Taylor County finally falls victim to Coronavirus

TAYLOR COUNTY—Over the weekend, residents began receiving news that Taylor County was among the list with COVID-19 positive cases, and by Monday morning, that number had risen to four cases.
“So far, we have done 98 tests for Taylor County citizens, and we are awaiting results for 13 of those,” reported Threat Preparedness Coordinator Shawn Thorn. “Here is the bad news, we do have positive cases.”
It had been reported that there were four positive tests returned for Taylor County residents, however after further review by the state lab,  two of those cases were deemed negative. However, another 50-year-old male has tested positive for the virus, bringing the county’s total to three cases.
He said that the COVID-19 contamination seems to have occurred outside of the county, either from working or visiting shopping establishments and do not appear to be related.
With the number of residents known to have been infected with the Coronavirus disease on the rise, officials are urging community members to work harder than ever before to follow the safe social distancing guidelines, to continue washing their hands, avoiding touching their faces and limiting their exposure to public gatherings.

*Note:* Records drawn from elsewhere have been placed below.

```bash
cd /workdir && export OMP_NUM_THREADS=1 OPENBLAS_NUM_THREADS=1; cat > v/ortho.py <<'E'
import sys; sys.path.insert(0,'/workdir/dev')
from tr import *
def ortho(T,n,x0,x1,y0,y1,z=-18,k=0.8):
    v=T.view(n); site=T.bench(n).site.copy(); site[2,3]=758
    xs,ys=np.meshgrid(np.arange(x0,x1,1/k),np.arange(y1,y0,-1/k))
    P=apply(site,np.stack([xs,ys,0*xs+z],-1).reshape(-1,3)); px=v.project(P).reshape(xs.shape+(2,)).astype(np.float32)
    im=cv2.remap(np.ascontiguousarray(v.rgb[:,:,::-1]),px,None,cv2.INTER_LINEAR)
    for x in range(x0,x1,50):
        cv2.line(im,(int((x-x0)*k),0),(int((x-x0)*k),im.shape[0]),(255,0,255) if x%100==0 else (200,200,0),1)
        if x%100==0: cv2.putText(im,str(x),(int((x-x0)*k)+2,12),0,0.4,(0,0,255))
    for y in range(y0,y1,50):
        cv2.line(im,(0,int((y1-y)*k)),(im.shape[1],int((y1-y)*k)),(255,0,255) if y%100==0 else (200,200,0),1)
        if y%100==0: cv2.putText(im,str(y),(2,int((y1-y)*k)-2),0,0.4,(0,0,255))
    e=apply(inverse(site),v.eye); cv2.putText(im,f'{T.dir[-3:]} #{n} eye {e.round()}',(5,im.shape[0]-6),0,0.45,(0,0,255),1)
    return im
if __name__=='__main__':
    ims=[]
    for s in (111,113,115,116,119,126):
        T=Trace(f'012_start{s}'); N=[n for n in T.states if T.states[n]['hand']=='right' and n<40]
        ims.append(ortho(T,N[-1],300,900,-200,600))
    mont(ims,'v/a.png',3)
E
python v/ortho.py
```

 “Now more than ever, we need to stay home,” Thorn implored. “Stop going out and wash your hands!”
County Health Officer Dr. David Bender said that although positive cases have been reported, West Virginia’s curve has remained fairly flat, so far.
“Our doubling time, or the amount of time it takes for cases to double, is already starting to slow a little bit. It looks like it is about 5-7 days right now, and that is a good thing,” he said. “Especially as our cases increase. Hopefully we will be able to stay flat like we are right now.”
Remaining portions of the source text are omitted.